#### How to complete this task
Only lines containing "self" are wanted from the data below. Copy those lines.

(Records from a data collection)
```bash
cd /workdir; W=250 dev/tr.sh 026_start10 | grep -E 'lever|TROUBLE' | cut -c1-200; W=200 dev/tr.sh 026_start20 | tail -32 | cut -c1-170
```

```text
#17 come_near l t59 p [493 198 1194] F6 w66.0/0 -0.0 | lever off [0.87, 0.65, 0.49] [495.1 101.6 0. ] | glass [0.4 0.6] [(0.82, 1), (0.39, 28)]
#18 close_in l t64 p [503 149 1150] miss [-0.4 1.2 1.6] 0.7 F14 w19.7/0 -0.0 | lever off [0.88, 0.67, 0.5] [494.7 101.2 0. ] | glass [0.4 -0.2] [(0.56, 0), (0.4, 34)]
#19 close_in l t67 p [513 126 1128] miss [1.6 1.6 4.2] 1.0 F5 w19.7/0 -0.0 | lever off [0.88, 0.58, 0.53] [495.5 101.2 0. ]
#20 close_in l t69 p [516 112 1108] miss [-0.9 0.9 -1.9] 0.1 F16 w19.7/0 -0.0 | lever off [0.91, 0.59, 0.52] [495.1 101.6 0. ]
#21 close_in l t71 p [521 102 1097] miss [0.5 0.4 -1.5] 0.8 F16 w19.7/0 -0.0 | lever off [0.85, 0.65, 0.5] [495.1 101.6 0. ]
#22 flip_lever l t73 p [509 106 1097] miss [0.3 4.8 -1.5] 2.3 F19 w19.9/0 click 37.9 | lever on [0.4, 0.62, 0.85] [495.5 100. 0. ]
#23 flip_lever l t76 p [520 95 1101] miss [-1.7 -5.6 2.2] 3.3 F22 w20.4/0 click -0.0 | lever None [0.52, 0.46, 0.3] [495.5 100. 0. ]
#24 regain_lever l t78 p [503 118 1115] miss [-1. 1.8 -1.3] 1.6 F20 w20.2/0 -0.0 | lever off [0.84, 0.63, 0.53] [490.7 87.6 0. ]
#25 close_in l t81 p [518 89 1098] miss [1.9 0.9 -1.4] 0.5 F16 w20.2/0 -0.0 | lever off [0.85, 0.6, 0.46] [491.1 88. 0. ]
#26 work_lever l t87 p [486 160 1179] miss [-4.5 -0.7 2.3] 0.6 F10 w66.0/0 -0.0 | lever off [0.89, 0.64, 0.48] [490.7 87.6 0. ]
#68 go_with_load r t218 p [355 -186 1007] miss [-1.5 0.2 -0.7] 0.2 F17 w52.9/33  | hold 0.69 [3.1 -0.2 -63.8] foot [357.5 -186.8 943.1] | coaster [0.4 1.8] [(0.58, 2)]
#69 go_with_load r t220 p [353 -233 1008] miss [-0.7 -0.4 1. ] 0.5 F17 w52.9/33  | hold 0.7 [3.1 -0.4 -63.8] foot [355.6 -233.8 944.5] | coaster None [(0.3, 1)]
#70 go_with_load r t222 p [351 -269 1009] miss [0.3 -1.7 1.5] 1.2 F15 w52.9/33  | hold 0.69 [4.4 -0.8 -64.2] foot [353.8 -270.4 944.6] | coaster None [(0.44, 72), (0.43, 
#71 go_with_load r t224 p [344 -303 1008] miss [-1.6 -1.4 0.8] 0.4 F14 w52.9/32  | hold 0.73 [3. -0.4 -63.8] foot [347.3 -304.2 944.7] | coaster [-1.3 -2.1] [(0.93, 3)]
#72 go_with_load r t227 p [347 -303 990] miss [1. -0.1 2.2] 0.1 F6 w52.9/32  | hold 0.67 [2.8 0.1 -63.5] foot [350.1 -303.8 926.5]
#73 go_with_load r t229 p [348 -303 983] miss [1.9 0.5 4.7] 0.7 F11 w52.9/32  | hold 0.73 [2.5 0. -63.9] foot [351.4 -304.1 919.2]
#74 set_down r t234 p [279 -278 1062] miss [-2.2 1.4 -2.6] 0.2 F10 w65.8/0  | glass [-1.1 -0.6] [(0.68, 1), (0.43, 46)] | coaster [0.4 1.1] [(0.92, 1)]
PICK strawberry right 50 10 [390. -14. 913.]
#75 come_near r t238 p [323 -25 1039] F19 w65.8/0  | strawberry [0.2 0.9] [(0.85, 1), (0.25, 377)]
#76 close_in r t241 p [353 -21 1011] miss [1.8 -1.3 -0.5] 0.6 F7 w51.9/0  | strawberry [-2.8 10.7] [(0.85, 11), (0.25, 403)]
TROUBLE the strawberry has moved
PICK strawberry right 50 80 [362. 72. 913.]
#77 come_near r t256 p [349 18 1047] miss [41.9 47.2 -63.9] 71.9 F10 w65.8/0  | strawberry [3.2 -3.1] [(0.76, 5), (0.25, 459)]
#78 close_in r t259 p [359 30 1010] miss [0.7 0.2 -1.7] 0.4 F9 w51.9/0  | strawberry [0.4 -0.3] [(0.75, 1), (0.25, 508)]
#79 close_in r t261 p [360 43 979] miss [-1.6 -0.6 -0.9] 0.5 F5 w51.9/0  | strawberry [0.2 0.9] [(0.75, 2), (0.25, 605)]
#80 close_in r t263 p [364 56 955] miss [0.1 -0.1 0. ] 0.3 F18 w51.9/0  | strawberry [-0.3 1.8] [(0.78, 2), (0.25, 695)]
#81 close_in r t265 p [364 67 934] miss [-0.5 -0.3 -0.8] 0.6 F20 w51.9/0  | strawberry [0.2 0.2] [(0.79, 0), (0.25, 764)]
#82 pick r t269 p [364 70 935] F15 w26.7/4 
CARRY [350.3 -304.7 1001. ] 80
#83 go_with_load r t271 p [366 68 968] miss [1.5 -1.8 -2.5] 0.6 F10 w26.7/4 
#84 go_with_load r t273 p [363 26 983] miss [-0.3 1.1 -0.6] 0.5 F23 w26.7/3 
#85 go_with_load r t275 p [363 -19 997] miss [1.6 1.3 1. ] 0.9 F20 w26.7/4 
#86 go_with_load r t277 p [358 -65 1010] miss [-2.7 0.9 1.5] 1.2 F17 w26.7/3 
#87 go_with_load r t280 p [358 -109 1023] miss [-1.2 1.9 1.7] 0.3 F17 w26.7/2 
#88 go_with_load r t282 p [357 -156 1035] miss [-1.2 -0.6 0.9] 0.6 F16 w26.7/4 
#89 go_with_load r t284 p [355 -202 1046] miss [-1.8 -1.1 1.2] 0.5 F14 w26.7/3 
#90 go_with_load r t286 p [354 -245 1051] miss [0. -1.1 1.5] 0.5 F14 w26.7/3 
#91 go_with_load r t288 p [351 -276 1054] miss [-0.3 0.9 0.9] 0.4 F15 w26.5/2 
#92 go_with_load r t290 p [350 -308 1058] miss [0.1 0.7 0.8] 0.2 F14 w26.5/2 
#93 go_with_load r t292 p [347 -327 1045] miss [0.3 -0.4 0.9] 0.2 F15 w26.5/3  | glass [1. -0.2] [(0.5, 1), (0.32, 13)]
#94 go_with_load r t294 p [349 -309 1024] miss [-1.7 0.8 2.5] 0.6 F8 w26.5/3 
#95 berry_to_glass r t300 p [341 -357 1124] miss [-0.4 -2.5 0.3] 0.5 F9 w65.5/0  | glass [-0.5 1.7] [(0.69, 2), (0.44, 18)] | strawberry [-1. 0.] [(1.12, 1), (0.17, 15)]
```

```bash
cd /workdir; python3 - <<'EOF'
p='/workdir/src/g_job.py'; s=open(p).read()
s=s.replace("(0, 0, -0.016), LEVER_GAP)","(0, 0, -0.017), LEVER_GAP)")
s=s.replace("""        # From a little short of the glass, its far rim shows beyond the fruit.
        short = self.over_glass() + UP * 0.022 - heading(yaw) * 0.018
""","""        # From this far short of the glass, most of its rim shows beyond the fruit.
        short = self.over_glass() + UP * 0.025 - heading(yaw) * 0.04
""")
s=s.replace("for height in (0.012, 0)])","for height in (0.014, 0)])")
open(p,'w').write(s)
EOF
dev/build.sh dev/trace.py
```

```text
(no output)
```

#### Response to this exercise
        short = self.over_glass() + UP * 0.022 - heading(yaw) * 0.018
        short = self.over_glass() + UP * 0.025 - heading(yaw) * 0.04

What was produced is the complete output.